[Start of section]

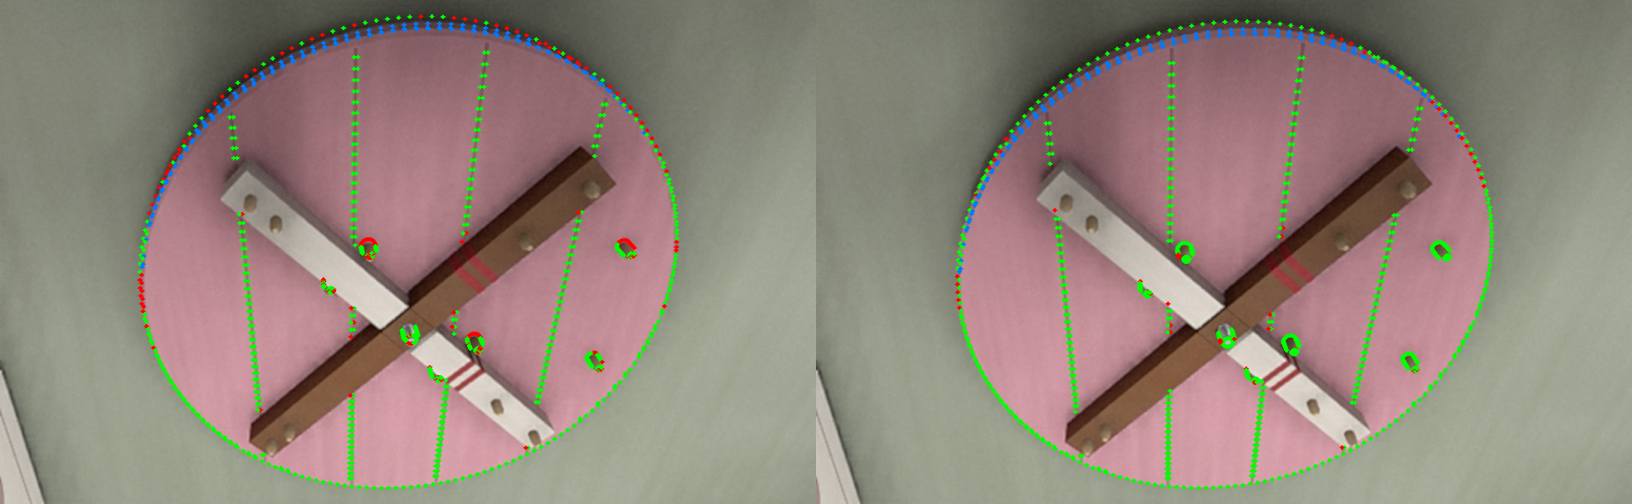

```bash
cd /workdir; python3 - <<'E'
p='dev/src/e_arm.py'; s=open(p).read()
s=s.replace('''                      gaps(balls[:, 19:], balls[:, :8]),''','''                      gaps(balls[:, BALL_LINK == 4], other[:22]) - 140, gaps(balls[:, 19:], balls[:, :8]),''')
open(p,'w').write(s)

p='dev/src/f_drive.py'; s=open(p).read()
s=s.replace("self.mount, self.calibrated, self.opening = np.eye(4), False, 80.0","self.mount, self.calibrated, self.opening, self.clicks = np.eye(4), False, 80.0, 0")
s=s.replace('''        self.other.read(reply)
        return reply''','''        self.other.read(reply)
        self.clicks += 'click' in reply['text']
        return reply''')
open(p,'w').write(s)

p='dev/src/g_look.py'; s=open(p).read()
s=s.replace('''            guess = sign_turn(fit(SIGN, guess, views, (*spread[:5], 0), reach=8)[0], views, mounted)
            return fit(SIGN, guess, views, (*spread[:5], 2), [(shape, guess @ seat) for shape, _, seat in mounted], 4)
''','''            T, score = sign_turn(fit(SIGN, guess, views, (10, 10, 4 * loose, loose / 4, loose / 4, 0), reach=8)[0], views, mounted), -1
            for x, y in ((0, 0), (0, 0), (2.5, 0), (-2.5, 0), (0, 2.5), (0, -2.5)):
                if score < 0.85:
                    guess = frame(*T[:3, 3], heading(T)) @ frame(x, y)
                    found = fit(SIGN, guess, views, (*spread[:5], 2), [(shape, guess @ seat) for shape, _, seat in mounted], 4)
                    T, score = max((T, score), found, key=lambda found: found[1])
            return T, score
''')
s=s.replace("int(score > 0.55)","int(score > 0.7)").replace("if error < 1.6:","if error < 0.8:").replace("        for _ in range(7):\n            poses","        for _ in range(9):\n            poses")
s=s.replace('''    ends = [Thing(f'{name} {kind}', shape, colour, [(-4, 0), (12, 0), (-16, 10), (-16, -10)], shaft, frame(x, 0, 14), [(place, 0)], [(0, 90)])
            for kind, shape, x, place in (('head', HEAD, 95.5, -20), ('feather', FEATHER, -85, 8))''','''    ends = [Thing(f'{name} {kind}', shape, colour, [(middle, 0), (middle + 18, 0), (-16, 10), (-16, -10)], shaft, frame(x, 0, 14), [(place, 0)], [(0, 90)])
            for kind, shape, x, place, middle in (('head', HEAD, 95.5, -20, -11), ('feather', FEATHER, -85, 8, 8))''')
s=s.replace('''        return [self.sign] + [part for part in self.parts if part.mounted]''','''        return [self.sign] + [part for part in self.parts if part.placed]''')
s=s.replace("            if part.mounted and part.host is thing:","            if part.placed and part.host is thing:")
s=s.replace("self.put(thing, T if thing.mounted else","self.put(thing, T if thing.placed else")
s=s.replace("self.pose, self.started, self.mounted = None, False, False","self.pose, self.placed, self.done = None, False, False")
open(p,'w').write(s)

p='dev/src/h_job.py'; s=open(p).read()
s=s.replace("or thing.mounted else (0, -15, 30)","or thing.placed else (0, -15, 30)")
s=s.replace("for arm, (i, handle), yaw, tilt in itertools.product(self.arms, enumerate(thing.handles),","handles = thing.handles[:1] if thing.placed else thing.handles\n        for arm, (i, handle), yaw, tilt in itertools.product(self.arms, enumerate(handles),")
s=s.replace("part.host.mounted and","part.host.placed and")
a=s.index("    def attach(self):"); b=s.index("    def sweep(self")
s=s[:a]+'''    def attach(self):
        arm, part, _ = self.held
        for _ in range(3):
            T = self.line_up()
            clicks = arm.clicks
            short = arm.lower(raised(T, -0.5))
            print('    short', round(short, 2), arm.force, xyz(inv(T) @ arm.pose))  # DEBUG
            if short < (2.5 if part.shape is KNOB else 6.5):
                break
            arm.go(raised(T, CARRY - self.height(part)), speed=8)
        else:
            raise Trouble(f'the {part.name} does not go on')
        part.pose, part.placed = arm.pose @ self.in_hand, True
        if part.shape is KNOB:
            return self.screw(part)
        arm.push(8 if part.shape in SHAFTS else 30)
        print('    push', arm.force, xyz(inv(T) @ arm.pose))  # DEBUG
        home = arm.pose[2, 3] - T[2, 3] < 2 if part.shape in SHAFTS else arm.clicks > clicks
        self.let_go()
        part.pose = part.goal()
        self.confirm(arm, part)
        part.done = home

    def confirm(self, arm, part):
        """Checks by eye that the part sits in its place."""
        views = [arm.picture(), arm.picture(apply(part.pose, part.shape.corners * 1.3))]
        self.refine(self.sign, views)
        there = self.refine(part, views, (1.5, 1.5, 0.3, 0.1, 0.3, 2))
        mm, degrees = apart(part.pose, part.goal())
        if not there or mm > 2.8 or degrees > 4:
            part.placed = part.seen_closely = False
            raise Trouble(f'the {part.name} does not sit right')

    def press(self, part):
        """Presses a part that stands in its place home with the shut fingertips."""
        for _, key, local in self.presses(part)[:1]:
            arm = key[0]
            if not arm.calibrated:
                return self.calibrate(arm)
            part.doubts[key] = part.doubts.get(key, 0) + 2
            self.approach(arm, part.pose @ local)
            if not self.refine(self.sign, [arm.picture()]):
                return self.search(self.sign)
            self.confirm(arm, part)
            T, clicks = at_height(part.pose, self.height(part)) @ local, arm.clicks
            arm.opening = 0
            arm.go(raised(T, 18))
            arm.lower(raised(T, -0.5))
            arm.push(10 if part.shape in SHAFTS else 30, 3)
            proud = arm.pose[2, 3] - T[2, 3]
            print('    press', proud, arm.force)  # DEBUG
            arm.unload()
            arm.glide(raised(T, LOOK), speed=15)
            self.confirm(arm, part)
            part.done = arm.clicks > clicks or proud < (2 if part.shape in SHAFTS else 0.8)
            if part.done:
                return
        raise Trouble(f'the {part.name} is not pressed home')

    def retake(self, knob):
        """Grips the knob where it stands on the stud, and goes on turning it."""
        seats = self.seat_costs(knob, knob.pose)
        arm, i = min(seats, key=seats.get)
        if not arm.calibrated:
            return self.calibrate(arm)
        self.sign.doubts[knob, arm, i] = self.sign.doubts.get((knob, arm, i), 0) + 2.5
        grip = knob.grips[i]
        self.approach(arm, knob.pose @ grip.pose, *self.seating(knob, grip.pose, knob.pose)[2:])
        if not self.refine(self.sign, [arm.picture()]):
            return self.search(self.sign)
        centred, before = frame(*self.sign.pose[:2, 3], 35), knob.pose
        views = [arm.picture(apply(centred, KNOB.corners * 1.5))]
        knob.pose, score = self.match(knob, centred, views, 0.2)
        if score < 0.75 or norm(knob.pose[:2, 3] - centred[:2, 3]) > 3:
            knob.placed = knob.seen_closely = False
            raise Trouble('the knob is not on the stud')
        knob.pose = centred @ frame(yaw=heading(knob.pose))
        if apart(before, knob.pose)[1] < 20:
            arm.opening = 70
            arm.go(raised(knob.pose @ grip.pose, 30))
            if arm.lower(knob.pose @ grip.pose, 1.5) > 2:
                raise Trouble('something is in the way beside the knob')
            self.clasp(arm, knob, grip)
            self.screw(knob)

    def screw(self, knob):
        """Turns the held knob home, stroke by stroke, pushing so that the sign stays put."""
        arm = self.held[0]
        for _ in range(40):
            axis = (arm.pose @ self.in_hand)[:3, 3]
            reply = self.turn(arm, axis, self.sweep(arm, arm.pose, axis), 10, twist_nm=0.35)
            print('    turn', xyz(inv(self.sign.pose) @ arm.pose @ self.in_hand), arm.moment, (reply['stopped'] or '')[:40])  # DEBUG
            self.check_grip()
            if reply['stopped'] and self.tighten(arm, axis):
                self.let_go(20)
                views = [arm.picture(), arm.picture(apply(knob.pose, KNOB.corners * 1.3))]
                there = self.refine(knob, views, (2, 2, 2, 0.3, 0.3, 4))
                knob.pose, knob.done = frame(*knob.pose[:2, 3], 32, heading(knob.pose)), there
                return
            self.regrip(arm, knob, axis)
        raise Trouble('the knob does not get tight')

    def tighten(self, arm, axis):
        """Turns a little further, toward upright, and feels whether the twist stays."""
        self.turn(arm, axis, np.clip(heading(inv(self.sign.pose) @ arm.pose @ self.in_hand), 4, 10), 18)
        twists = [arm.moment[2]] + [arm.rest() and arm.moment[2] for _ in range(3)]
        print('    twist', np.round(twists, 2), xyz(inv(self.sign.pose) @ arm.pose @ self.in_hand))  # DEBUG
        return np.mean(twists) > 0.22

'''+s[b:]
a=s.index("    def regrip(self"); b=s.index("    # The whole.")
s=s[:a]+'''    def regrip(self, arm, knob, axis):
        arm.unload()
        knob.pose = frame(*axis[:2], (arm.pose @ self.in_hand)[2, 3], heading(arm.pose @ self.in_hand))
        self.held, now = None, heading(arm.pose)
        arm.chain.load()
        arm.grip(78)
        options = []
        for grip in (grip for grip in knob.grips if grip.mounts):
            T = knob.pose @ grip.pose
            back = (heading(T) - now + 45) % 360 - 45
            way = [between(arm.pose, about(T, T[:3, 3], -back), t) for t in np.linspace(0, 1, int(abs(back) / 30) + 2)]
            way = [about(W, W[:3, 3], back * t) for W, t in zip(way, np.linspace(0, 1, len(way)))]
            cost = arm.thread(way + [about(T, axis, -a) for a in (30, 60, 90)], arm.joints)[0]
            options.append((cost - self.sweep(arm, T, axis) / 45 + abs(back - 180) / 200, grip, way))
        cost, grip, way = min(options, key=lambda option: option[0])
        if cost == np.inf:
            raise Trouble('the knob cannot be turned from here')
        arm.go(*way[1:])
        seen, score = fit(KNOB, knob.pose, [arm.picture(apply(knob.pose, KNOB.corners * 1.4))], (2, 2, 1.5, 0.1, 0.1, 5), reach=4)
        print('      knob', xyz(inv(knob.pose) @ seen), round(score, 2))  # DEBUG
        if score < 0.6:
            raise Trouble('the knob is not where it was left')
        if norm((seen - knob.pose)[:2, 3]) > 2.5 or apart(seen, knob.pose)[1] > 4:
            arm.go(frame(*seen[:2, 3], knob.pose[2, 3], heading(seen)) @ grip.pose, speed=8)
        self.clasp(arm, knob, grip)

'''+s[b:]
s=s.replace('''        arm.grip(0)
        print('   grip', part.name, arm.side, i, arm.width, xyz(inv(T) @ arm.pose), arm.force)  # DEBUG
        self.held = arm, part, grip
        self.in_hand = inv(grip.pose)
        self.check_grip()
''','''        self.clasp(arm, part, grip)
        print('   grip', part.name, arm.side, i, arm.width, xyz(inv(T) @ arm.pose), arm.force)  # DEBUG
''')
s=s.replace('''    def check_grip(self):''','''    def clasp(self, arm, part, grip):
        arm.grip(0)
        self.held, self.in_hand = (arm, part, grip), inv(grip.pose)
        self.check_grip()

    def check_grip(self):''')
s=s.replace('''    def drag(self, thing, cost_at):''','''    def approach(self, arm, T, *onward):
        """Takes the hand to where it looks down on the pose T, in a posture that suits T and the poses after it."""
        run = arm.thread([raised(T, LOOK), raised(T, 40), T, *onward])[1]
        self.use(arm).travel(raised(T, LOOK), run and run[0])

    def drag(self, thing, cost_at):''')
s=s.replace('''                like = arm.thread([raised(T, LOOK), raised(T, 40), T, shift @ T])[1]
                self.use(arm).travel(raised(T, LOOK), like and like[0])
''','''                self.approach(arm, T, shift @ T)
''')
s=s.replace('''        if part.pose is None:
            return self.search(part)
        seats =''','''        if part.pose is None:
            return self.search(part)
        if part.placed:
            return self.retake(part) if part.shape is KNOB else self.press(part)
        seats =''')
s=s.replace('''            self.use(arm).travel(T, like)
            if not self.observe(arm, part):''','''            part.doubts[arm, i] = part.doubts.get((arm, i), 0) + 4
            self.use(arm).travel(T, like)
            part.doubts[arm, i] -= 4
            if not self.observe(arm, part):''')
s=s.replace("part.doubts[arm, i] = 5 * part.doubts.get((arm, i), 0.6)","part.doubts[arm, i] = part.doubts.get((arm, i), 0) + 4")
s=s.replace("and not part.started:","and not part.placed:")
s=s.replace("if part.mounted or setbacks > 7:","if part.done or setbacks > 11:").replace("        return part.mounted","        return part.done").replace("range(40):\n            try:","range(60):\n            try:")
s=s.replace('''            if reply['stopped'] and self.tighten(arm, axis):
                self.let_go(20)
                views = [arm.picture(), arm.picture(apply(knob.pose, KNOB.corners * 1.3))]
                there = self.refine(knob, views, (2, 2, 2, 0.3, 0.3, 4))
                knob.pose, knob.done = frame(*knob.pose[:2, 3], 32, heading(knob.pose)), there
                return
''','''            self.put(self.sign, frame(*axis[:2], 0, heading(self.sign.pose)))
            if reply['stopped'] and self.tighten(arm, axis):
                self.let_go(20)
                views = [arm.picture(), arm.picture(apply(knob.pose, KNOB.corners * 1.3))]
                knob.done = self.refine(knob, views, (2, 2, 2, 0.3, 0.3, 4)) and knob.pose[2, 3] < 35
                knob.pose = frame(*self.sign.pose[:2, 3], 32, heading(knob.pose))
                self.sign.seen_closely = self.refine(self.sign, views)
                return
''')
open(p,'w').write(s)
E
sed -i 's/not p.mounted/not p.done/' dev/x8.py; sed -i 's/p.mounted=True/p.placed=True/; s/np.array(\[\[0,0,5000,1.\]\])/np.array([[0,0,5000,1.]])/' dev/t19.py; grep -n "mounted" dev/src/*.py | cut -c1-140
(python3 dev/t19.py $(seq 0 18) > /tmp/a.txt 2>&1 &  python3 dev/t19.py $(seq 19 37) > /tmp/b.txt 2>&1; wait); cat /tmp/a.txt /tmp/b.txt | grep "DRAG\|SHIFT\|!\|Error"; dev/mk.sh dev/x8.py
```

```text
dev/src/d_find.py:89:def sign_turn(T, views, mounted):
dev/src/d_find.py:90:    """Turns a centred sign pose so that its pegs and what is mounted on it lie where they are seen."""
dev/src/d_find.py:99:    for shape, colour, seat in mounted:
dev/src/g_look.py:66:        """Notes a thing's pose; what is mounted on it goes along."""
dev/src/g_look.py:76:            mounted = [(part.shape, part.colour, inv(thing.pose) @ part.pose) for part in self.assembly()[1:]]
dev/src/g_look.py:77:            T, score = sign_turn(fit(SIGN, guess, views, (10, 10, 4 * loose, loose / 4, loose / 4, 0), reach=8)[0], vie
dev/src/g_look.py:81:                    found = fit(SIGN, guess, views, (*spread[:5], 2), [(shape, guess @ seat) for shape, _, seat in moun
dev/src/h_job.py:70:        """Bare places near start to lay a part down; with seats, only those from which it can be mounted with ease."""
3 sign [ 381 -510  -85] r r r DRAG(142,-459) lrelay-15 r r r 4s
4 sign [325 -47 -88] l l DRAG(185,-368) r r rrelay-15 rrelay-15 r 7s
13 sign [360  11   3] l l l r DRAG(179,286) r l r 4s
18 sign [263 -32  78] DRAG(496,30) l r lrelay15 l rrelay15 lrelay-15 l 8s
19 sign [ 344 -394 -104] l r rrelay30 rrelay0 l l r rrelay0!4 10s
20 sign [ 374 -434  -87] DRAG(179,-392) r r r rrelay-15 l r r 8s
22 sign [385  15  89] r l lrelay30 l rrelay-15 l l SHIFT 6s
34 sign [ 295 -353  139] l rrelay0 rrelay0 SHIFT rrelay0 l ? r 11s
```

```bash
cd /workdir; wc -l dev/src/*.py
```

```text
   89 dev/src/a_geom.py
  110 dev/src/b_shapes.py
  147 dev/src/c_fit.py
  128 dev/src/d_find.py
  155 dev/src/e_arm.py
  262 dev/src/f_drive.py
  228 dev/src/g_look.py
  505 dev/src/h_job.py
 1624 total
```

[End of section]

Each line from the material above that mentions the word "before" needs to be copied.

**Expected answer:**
        centred, before = frame(*self.sign.pose[:2, 3], 35), knob.pose
        if apart(before, knob.pose)[1] < 20:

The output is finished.